Ce billet fait suite à la lecture d'un texte critique (via le flux RSS des Liens en Vrac de SebSauvage) d'une enseignante-chercheuse en informatique, Florence Maraninchi, intitulé " Pourquoi je n'utilise pas ChatGPT", et avec lequel je suis en total accord : https://academia.hypotheses.org/58766.
On est loin du discours ambiant très majoritaire sur les "progrès" qu'apporteraient les IA génératives ou sur la supposée marche forcée vers ces technologies pour cause d'inéluctabilité ("Si on ne l'utilise pas, on est mort⋅es.") :
En tant qu'enseignant⋅es/formateur⋅rices, il me semble important que nous ne présentions pas uniquement des cas d'usages aux collègues pour "leur vendre" de l'IA : "Regardez comme ça va vous changer/simplifier la vie !" en reprenant sans trop le nuancer le discours commercial des industriels du secteur.
On ne peut pas nier qu'au premier abord les promesses des IA sont très séduisantes, particulièrement pour dégager du temps. Qui le refuserait, surtout quand on croule sous le boulot ? Mais une fois le premier effet "Whaou" passé, qu'en est-il vraiment ? Cette promesse de gain de temps n'est-elle pas illusoire voire une imposture ?
On nous annonce que les IA en nous libérant des tâches "ingrates" feront que nous pourrons nous consacrer à des choses qui en valent vraiment la peine : nous allons gagner en efficacité. Dans l'enseignement, nous pourrons mieux accompagner les élèves en difficulté par exemple. Qui peut vraiment le croire ? Ça sera encore une fois l'occasion de dégraisser le mammouth en supprimant des postes (prévision transposable à tous les services publics).
Les soi-disant facilités de pseudo analyses des IA feront qu'on en demandera toujours davantage : par exemple une enquête par ci, une autre par là... Pour quels bénéfices au final ? Un tableur de plus que nous ne pourrons pas exploiter ? Manquerait plus qu'on réponde à l'enquête via une IA pour que le monstre nourrisse le monstre. Voir aussi cet article https://framablog.org/2025/06/08/l-ia-ne-va-pas-vous-piquer-votre-job-elle-va-vous-empecher-d-etre-embauche/ montrant le désastre du traitement des CV par IA dont tout le monde est conscient mais qui n'empêche pas de continuer...
Au lieu de subir, nous devrions plutôt nous interroger sur cette fuite en avant vers ce toujours plus, toujours plus vite qui est perdue d'avance face au dogme productiviste. À cause de cette accélération vertigineuse, on ne prend plus le temps de se poser pour réfléchir au sens de ce que l'on fait, pour quelle utilité, pour quelle réelle plus-value. Vous me direz qu'on n'a plus besoin de réfléchir quand il suffit de faire un prompt pour demander ça 😉.
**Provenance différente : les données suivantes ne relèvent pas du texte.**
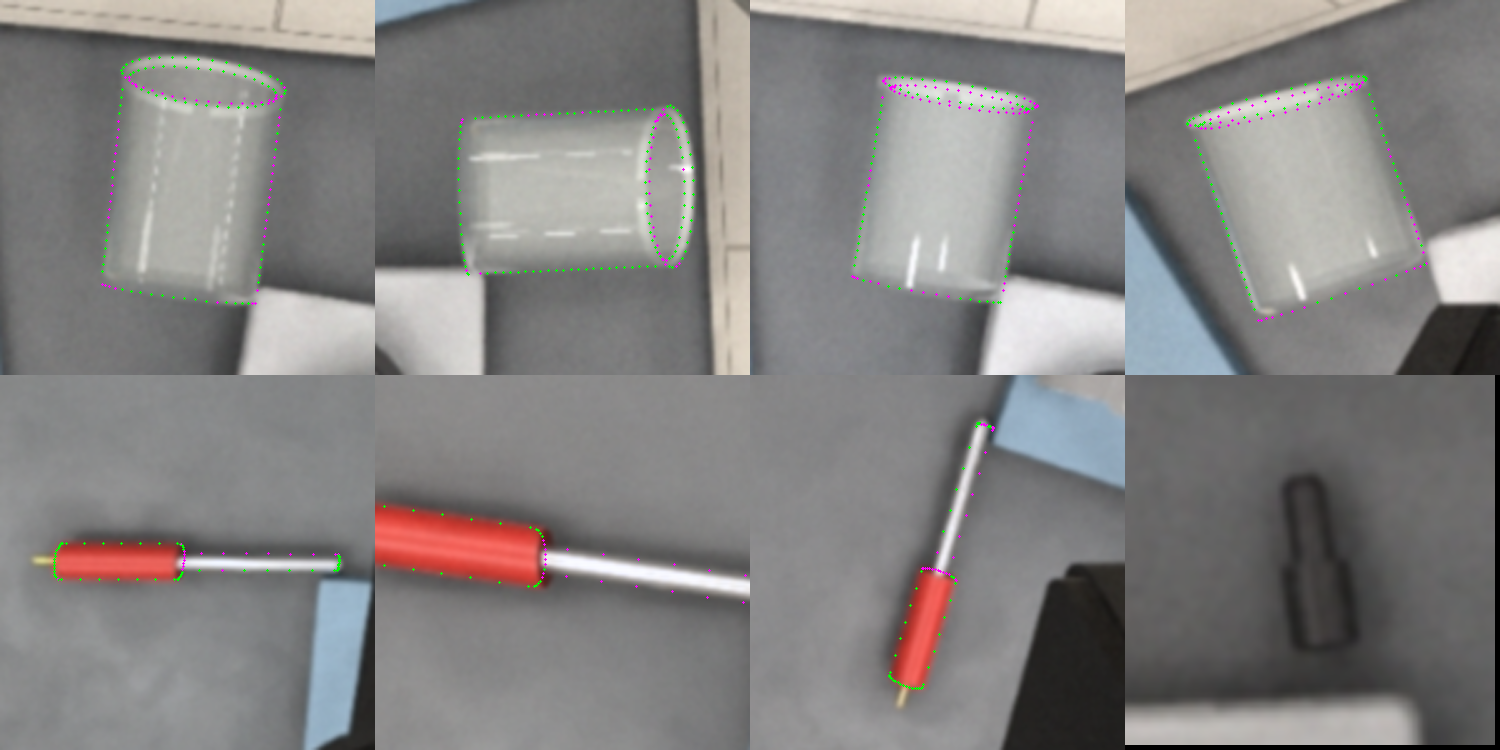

Au-delà de l'usage personnel, il est également nécessaire que les enseignant⋅es prennent du recul pour appréhender ce que peut impliquer l'utilisation de ces IA génératives pour leurs élèves mais pas seulement, notamment en regardant les effets suivants sur :
- les développement et maintien des capacités cognitives des utilisateurs et utilisatrices,
- le goût de l'effort permettant de se dépasser, de progresser,
- l'inhibition et la perte de confiance en soi car l'IA fait mieux que moi,
- la dépersonnalisation des relations humaines (voir les services publics) menant à l'isolement et au repli sur soi,
- l'accélération du temps (pour en faire quoi ? au profit de qui ?) face au temps d'apprentissage plus long des personnes avec comme illustration la disparition des métiers "juniors", stades pourtant indispensables pour acquérir les connaissances et compétences permettant d'accéder à la maîtrise des seniors (junior = senior de demain).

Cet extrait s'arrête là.